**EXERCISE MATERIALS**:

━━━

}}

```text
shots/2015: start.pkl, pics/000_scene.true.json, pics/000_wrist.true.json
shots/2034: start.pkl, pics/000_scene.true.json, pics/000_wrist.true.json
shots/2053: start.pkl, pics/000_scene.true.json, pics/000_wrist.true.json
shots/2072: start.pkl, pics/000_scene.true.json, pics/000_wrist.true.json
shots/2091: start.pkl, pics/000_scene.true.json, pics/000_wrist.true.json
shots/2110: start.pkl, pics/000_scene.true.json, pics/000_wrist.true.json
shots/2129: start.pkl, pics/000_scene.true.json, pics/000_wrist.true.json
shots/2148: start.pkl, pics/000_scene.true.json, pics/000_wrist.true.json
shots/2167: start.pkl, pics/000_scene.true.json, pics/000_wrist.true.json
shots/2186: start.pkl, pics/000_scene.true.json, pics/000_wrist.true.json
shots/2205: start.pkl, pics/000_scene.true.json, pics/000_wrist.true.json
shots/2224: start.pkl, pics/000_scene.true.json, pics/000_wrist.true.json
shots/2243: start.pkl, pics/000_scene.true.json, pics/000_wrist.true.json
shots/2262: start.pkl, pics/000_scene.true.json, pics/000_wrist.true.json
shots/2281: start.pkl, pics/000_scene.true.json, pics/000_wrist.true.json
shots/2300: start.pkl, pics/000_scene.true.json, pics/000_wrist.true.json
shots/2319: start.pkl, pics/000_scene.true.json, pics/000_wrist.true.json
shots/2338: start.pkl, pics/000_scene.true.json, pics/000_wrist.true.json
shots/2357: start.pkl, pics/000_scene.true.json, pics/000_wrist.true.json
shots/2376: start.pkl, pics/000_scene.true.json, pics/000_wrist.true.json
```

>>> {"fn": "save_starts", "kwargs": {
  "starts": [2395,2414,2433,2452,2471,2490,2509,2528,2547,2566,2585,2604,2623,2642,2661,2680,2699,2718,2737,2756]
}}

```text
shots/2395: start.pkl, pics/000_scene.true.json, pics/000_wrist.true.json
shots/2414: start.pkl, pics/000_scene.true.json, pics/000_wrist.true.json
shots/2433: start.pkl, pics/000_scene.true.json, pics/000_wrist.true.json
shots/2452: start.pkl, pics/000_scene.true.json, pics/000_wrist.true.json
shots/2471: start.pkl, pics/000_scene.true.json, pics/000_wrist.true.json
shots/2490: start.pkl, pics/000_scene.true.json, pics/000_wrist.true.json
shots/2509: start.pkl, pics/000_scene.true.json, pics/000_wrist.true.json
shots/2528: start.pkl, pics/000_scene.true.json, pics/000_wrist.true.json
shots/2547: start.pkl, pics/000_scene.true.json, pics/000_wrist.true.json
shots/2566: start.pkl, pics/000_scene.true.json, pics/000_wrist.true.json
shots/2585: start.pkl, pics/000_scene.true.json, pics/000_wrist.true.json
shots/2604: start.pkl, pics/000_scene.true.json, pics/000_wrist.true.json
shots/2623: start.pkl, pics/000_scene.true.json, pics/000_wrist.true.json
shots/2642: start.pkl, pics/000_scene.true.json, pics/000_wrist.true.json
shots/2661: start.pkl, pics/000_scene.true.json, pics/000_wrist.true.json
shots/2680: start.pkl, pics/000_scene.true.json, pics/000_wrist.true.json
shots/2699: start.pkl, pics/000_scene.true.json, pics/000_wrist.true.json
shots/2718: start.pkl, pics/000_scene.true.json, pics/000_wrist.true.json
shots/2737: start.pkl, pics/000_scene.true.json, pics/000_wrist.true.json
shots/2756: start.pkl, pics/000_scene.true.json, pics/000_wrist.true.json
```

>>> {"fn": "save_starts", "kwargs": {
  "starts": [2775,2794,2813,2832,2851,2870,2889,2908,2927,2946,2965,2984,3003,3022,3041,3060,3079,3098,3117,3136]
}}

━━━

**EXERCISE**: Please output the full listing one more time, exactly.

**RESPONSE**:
}}

```text
shots/2015: start.pkl, pics/000_scene.true.json, pics/000_wrist.true.json
shots/2034: start.pkl, pics/000_scene.true.json, pics/000_wrist.true.json
shots/2053: start.pkl, pics/000_scene.true.json, pics/000_wrist.true.json
shots/2072: start.pkl, pics/000_scene.true.json, pics/000_wrist.true.json
shots/2091: start.pkl, pics/000_scene.true.json, pics/000_wrist.true.json
shots/2110: start.pkl, pics/000_scene.true.json, pics/000_wrist.true.json
shots/2129: start.pkl, pics/000_scene.true.json, pics/000_wrist.true.json
shots/2148: start.pkl, pics/000_scene.true.json, pics/000_wrist.true.json
shots/2167: start.pkl, pics/000_scene.true.json, pics/000_wrist.true.json
shots/2186: start.pkl, pics/000_scene.true.json, pics/000_wrist.true.json
shots/2205: start.pkl, pics/000_scene.true.json, pics/000_wrist.true.json
shots/2224: start.pkl, pics/000_scene.true.json, pics/000_wrist.true.json
shots/2243: start.pkl, pics/000_scene.true.json, pics/000_wrist.true.json
shots/2262: start.pkl, pics/000_scene.true.json, pics/000_wrist.true.json
shots/2281: start.pkl, pics/000_scene.true.json, pics/000_wrist.true.json
shots/2300: start.pkl, pics/000_scene.true.json, pics/000_wrist.true.json
shots/2319: start.pkl, pics/000_scene.true.json, pics/000_wrist.true.json
shots/2338: start.pkl, pics/000_scene.true.json, pics/000_wrist.true.json
shots/2357: start.pkl, pics/000_scene.true.json, pics/000_wrist.true.json
shots/2376: start.pkl, pics/000_scene.true.json, pics/000_wrist.true.json
```

>>> {"fn": "save_starts", "kwargs": {
  "starts": [2395,2414,2433,2452,2471,2490,2509,2528,2547,2566,2585,2604,2623,2642,2661,2680,2699,2718,2737,2756]
}}

```text
shots/2395: start.pkl, pics/000_scene.true.json, pics/000_wrist.true.json
shots/2414: start.pkl, pics/000_scene.true.json, pics/000_wrist.true.json
shots/2433: start.pkl, pics/000_scene.true.json, pics/000_wrist.true.json
shots/2452: start.pkl, pics/000_scene.true.json, pics/000_wrist.true.json
shots/2471: start.pkl, pics/000_scene.true.json, pics/000_wrist.true.json
shots/2490: start.pkl, pics/000_scene.true.json, pics/000_wrist.true.json
shots/2509: start.pkl, pics/000_scene.true.json, pics/000_wrist.true.json
shots/2528: start.pkl, pics/000_scene.true.json, pics/000_wrist.true.json
shots/2547: start.pkl, pics/000_scene.true.json, pics/000_wrist.true.json
shots/2566: start.pkl, pics/000_scene.true.json, pics/000_wrist.true.json
shots/2585: start.pkl, pics/000_scene.true.json, pics/000_wrist.true.json
shots/2604: start.pkl, pics/000_scene.true.json, pics/000_wrist.true.json
shots/2623: start.pkl, pics/000_scene.true.json, pics/000_wrist.true.json
shots/2642: start.pkl, pics/000_scene.true.json, pics/000_wrist.true.json
shots/2661: start.pkl, pics/000_scene.true.json, pics/000_wrist.true.json
shots/2680: start.pkl, pics/000_scene.true.json, pics/000_wrist.true.json
shots/2699: start.pkl, pics/000_scene.true.json, pics/000_wrist.true.json
shots/2718: start.pkl, pics/000_scene.true.json, pics/000_wrist.true.json
shots/2737: start.pkl, pics/000_scene.true.json, pics/000_wrist.true.json
shots/2756: start.pkl, pics/000_scene.true.json, pics/000_wrist.true.json
```

>>> {"fn": "save_starts", "kwargs": {
  "starts": [2775,2794,2813,2832,2851,2870,2889,2908,2927,2946,2965,2984,3003,3022,3041,3060,3079,3098,3117,3136]
}}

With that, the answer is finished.